K4BL IS HERE!!!!!!

K4BL IS HERE!!!!!!

Our public beta is LIVE!!!!

Keywords for Black Louisiana Launch Party!!

August 9, 2024 @ WYES Studios

Doors open at 5pm!

About Keywords for Black Louisiana

  • Keywords for Black Louisiana (K4BL) is a collective of researchers creating digital projects highlighting the Black life and culture of the Gulf Coast. With the support of funding from the National Historic Publications and Records Commission, K4BL is building a community-engaged digital edition of annotated, transcribed and translated manuscript documents from 18th century (French and Spanish) Louisiana. The stories in these documents describe the lives and resistance of enslaved and free people of African descent against bondage, colonialism, and the everyday terror of slavery. Access to the stories of Black life in these documents has been limited to those trained in paleography or with French and/or Spanish translation skills. Providing access to the stories in these documents through English language translations and digital access does more than offer researchers, teachers, public historians, and artists opportunities to learn from the centuries-long Black freedom struggle Gulf Coast communities have been engaged in. It also creates a tremendous resource for African descended communities in Louisiana whose ancestors fueled some of the most important moments in American history.

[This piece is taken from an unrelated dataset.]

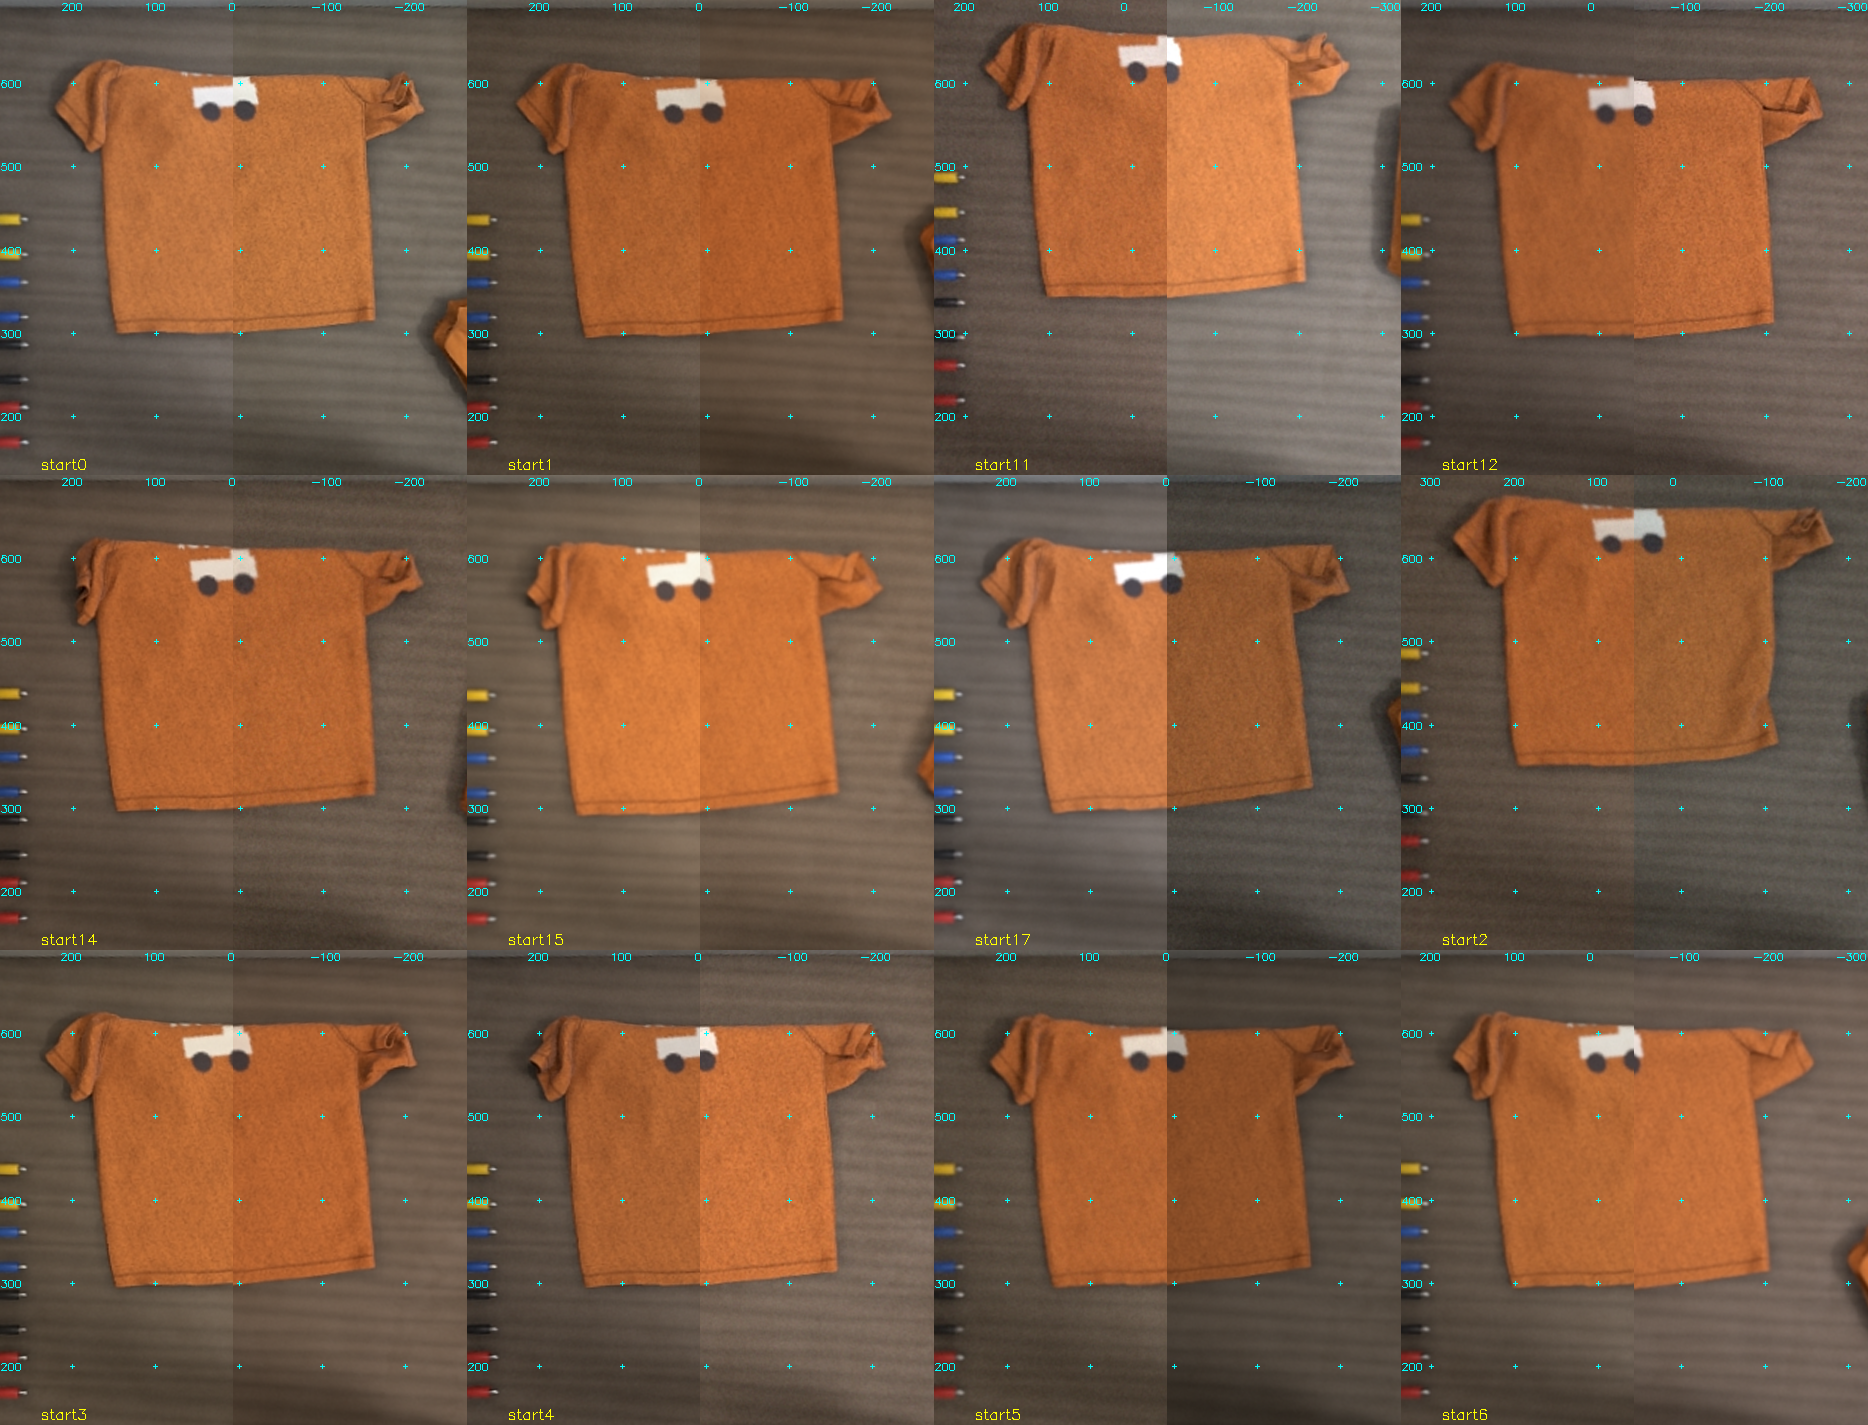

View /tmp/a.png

    K4BL centers African descended Gulf Coast communities and accountability to Black humanity at every level of the project, from the annual Black History Summer Workshop for Black public historians in Louisiana, to our collaborations with team members at Louisiana historically black colleges and universities, to our intergenerational and decentralized leadership structure, to our commitment to Black Digital Humanities (DH) principles.

    We hope K4BL can provide a model for community-engaged digital recovery and preservation that will be remixed and reused by digital historians, computational humanists, data scientists, and digital humanities practitioners broadly who are looking for ethical and humane ways to center the needs of Black communities and institutions on the ground in the work of creating and curating digital materials.

  • Beginning in 2020 as part of LifexCode: Digital Humanities Against Enclosure (lifexcode.org), and most recently through funding from a National Historic Publications and Records Commission grant, we have embarked on research in Gulf Coast Louisiana’s archive, seeking to expand our historical practice and learn from what eighteenth-century Gulf Coast Louisiana has to teach us.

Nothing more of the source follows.